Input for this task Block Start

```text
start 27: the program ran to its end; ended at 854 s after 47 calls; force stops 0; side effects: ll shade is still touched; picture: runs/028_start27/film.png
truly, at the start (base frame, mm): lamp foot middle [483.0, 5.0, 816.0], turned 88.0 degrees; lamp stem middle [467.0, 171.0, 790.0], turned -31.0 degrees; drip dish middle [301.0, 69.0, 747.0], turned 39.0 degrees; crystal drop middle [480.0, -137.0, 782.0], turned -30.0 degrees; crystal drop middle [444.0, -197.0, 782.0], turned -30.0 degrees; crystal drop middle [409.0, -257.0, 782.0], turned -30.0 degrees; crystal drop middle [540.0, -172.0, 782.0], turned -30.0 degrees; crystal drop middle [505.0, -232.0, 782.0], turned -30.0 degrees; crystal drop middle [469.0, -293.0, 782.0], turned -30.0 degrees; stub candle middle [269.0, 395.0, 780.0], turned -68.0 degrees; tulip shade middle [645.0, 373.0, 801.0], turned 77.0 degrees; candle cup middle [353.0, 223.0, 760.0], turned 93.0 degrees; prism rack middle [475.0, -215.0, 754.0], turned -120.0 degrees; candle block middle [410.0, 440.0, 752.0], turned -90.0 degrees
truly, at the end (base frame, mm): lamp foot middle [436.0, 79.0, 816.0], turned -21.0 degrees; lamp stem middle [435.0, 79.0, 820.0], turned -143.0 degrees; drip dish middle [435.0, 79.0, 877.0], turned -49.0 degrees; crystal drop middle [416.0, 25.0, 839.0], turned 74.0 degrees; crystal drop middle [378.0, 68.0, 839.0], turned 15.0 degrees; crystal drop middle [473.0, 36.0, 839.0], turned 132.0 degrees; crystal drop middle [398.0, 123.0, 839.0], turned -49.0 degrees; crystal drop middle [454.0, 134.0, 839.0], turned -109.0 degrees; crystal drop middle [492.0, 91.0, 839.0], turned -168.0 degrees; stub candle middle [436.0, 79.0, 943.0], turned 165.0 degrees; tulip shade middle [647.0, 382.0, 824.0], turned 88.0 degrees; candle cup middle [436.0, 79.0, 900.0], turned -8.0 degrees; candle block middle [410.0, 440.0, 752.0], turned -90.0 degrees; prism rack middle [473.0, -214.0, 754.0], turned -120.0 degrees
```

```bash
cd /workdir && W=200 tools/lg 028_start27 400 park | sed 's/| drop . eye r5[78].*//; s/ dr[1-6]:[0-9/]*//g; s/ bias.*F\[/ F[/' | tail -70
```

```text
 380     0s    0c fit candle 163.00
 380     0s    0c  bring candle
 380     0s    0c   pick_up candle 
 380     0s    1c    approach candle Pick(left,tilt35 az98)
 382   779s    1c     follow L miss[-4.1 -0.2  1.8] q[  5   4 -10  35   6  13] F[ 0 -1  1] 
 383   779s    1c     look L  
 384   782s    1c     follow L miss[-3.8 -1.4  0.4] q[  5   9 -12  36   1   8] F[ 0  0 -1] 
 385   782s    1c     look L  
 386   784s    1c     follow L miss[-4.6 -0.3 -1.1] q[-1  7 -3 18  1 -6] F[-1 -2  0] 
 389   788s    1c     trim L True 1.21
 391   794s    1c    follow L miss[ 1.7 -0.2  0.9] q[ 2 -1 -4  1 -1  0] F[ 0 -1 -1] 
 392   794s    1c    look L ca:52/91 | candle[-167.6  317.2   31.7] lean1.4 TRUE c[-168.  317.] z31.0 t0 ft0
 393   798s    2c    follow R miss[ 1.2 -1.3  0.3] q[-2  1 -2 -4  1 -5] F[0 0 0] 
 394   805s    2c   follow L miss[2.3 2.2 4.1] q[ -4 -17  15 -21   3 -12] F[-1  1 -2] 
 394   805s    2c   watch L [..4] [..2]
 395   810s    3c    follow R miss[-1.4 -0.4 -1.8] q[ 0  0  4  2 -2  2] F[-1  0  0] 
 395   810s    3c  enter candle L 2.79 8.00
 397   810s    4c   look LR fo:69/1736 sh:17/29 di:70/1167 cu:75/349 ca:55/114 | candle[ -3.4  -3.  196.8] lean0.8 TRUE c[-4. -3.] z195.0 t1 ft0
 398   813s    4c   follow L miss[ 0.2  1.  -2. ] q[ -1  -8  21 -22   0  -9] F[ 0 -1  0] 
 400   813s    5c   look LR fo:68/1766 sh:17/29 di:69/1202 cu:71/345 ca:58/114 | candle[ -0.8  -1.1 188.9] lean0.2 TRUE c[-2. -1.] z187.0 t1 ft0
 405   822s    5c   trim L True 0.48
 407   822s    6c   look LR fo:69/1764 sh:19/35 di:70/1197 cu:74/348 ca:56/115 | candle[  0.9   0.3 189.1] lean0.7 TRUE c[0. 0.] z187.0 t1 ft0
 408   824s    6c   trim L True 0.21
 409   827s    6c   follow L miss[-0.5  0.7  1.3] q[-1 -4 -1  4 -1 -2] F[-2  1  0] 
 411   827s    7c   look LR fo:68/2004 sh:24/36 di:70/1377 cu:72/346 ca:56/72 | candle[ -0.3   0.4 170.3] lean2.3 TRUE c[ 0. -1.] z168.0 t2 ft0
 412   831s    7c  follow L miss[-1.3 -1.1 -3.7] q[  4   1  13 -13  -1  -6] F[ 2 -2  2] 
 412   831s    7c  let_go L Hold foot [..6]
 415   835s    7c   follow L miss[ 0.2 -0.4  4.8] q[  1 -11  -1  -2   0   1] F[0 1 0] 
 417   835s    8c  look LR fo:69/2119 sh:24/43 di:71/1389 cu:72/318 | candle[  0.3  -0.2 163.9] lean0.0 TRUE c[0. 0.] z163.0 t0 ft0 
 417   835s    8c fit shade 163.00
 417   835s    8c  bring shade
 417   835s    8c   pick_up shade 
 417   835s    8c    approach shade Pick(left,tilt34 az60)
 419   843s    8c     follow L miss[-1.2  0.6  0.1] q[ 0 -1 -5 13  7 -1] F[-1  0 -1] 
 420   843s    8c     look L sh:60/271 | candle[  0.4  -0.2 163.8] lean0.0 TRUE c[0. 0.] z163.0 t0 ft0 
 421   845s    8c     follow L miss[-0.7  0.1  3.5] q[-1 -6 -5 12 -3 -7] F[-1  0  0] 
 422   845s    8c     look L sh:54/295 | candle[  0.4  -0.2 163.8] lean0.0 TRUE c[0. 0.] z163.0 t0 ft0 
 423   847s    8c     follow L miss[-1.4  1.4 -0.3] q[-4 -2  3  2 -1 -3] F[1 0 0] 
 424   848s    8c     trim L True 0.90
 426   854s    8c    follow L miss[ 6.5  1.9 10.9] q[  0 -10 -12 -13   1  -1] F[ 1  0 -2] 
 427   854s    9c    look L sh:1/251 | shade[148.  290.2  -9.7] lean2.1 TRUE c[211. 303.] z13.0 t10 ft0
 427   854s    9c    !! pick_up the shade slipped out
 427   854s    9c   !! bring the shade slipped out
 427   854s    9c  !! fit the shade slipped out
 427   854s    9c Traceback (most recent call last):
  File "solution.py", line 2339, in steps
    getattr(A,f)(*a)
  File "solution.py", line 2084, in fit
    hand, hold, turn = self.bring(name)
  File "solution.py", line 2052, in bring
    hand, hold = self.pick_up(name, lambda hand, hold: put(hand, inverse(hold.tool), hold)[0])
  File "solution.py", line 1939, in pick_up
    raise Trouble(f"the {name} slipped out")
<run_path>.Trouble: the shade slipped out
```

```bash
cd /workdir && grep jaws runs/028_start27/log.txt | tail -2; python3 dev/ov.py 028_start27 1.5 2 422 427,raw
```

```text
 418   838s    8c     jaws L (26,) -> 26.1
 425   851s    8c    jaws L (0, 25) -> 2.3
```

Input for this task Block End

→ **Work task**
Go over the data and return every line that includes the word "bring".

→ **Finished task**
 380     0s    0c  bring candle
 417   835s    8c  bring shade
 427   854s    9c   !! bring the shade slipped out
    hand, hold, turn = self.bring(name)
  File "solution.py", line 2052, in bring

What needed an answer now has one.